Em um mundo onde alguns buscam afirmar-se como certos em suas teorias sociais e outros tentam afirmar que não existe verdade nem mentira e tudo é relativo devido nossas limitações linguísticas, a afirmação de que tudo que é adorado além do único Deus vivo é buscar objetivamente a mentira soa aterrorizante, intolerante e, para alguns, até mesmo agressivo e ofensivo. No entanto, isso não deve nos assustar. Como Igreja, é nosso papel apontar para os influentes de nosso tempo (e seus seguidores) e acusar sua idolatria. Não devemos nos intimidar e omitir de dizer: “até quando amareis a vaidade e buscareis a mentira?” confrontando os ímpios e autoexaminando nosso próprio coração.
Conclusão
Da mesma forma que fizemos no verso anterior, creio que podemos extrair alguns princípios do que aprendemos nesse versículo.
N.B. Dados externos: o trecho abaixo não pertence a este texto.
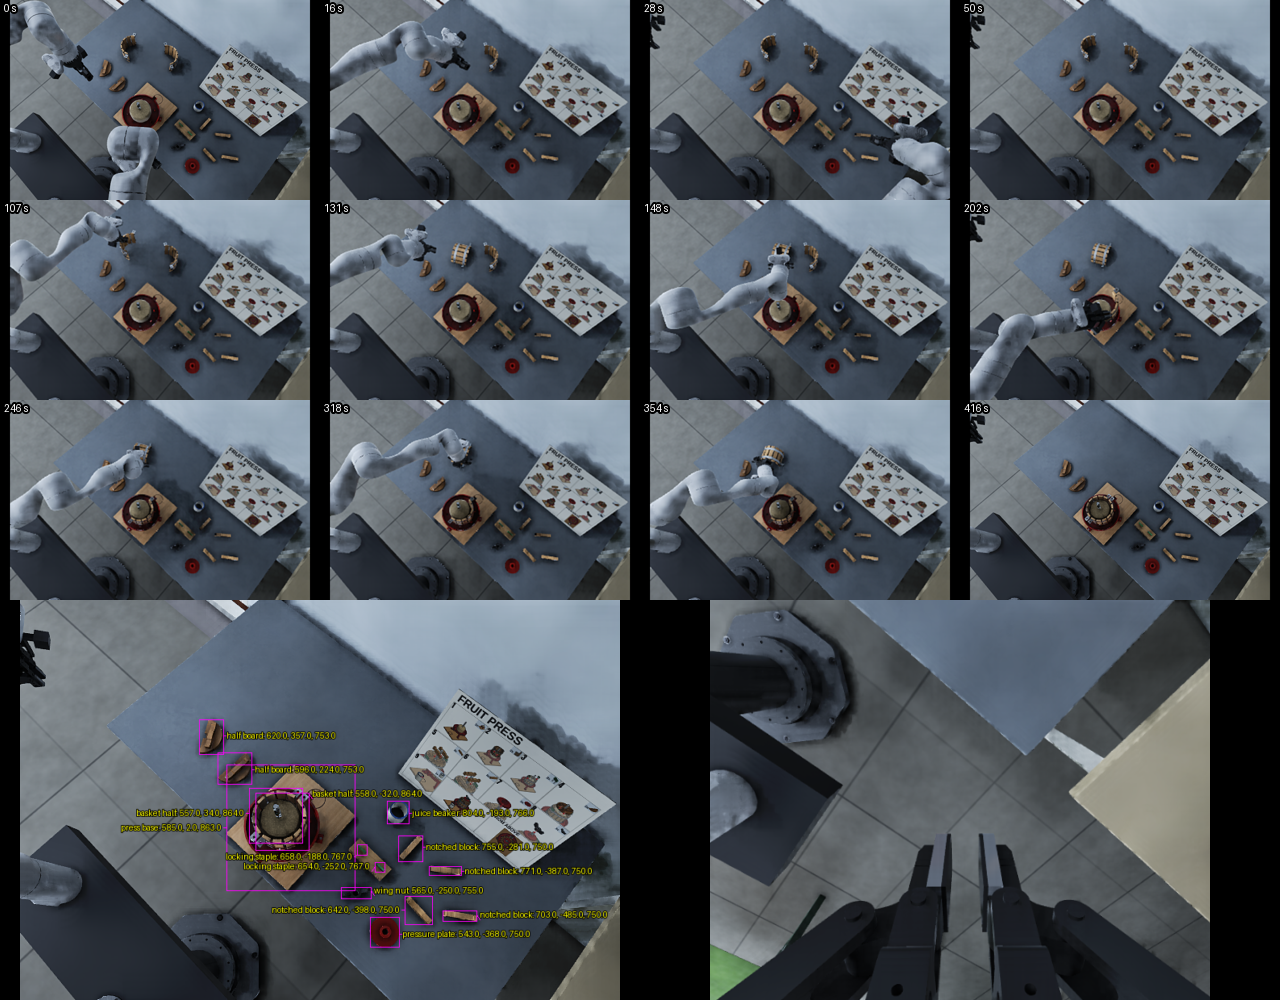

- Não podemos ignorar ou distorcer o papel da Igreja, como povo em aliança com Deus, diante da sociedade. Não somos revolucionários ou apaixonados políticos, mas devemos apontar as falhas morais e sociais da nossa sociedade e não ter medo de assumirmos posições contrárias à cosmovisão vigente. Somos chamados a pregar o Evangelho e, através dele, tanto o amor quanto santidade e justiça divinos.
- Devemos conhecer a corrupção da natureza humana e sermos sensíveis em nossa sociedade e nossa vida particular para os pontos onde mais somos tentados a usurpar a glória divina.
- Tudo fora da realidade divina é vaidade e, sem Deus como centro da cosmovisão, tudo pode se tornar mentira. Sem Deus, somos como alcoólatras que buscam a fuga da realidade ao se inebriarem. Tudo o que vivemos e cremos fora da Palavra é mentira e só não conseguimos viver completamente em mentira pois a imagem divina ainda permanece em nós.
- Nesse verso, Davi fala em “amar” e “buscar” a vaidade e a mentira. Isso significa que a crença em Deus e a rebeldia contra Deus não se resumem a posições teóricas, mas a uma disposição do coração e dos desejos. Podemos professar uma fé teórica altamente bíblica com nossos corações inclinados para o mal. Qual é a verdadeira inclinação do seu coração?
No próximo verso veremos Davi anunciando publicamente sua aliança com Deus e demonstrando, através disso, sua confiança nEle e a autoridade sob a qual ele falava.